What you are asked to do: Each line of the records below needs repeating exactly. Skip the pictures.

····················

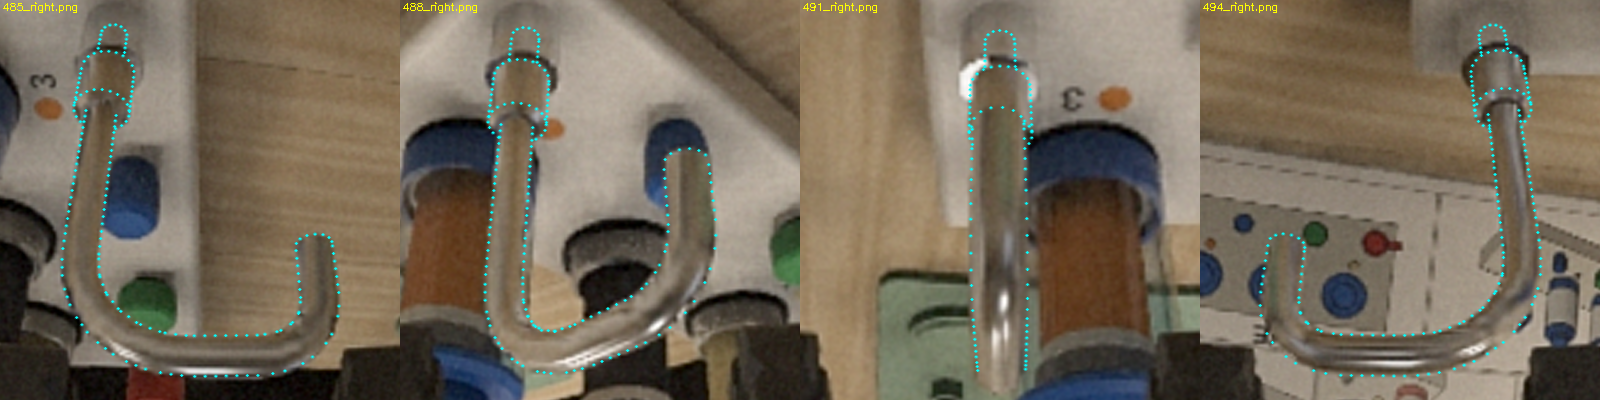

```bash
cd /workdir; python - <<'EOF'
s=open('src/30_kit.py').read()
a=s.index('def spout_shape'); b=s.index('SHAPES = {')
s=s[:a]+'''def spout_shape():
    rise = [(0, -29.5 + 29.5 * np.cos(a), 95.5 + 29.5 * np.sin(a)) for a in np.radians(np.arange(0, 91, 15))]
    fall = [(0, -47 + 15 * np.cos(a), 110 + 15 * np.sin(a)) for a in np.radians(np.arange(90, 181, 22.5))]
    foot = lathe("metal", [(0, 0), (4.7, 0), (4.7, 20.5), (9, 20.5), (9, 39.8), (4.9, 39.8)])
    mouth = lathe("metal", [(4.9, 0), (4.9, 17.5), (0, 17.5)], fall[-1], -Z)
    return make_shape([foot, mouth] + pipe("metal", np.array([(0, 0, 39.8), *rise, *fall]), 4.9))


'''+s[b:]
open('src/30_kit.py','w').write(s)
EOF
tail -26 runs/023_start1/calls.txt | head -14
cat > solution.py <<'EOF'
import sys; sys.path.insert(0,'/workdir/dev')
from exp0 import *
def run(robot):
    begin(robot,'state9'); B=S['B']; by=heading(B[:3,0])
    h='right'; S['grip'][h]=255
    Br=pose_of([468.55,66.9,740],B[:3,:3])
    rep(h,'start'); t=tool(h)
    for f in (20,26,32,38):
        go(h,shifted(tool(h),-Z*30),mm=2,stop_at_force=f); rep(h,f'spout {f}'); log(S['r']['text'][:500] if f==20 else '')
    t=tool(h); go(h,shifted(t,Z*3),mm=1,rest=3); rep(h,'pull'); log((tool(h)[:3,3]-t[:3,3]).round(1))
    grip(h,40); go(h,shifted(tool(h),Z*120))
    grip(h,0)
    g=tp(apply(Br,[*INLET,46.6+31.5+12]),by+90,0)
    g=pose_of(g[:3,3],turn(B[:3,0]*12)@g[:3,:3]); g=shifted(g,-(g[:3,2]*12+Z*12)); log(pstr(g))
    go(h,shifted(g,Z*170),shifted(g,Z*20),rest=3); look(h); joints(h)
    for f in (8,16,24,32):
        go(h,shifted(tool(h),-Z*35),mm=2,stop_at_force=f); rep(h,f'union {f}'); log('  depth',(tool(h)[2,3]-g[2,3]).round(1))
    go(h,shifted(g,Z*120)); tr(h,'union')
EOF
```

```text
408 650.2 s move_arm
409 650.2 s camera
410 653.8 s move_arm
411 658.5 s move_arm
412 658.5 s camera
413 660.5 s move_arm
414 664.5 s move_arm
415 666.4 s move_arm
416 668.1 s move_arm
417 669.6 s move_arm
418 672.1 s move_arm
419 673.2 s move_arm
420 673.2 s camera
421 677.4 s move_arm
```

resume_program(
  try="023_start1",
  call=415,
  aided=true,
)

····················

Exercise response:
```bash
cd /workdir; python - <<'EOF'
s=open('src/30_kit.py').read()
a=s.index('def spout_shape'); b=s.index('SHAPES = {')
s=s[:a]+'''def spout_shape():
    rise = [(0, -29.5 + 29.5 * np.cos(a), 95.5 + 29.5 * np.sin(a)) for a in np.radians(np.arange(0, 91, 15))]
    fall = [(0, -47 + 15 * np.cos(a), 110 + 15 * np.sin(a)) for a in np.radians(np.arange(90, 181, 22.5))]
    foot = lathe("metal", [(0, 0), (4.7, 0), (4.7, 20.5), (9, 20.5), (9, 39.8), (4.9, 39.8)])
    mouth = lathe("metal", [(4.9, 0), (4.9, 17.5), (0, 17.5)], fall[-1], -Z)
    return make_shape([foot, mouth] + pipe("metal", np.array([(0, 0, 39.8), *rise, *fall]), 4.9))


'''+s[b:]
open('src/30_kit.py','w').write(s)
EOF
tail -26 runs/023_start1/calls.txt | head -14
cat > solution.py <<'EOF'
import sys; sys.path.insert(0,'/workdir/dev')
from exp0 import *
def run(robot):
    begin(robot,'state9'); B=S['B']; by=heading(B[:3,0])
    h='right'; S['grip'][h]=255
    Br=pose_of([468.55,66.9,740],B[:3,:3])
    rep(h,'start'); t=tool(h)
    for f in (20,26,32,38):
        go(h,shifted(tool(h),-Z*30),mm=2,stop_at_force=f); rep(h,f'spout {f}'); log(S['r']['text'][:500] if f==20 else '')
    t=tool(h); go(h,shifted(t,Z*3),mm=1,rest=3); rep(h,'pull'); log((tool(h)[:3,3]-t[:3,3]).round(1))
    grip(h,40); go(h,shifted(tool(h),Z*120))
    grip(h,0)
    g=tp(apply(Br,[*INLET,46.6+31.5+12]),by+90,0)
    g=pose_of(g[:3,3],turn(B[:3,0]*12)@g[:3,:3]); g=shifted(g,-(g[:3,2]*12+Z*12)); log(pstr(g))
    go(h,shifted(g,Z*170),shifted(g,Z*20),rest=3); look(h); joints(h)
    for f in (8,16,24,32):
        go(h,shifted(tool(h),-Z*35),mm=2,stop_at_force=f); rep(h,f'union {f}'); log('  depth',(tool(h)[2,3]-g[2,3]).round(1))
    go(h,shifted(g,Z*120)); tr(h,'union')
EOF
```

```text
408 650.2 s move_arm
409 650.2 s camera
410 653.8 s move_arm
411 658.5 s move_arm
412 658.5 s camera
413 660.5 s move_arm
414 664.5 s move_arm
415 666.4 s move_arm
416 668.1 s move_arm
417 669.6 s move_arm
418 672.1 s move_arm
419 673.2 s move_arm
420 673.2 s camera
421 677.4 s move_arm
```

resume_program(
  try="023_start1",
  call=415,
  aided=true,
)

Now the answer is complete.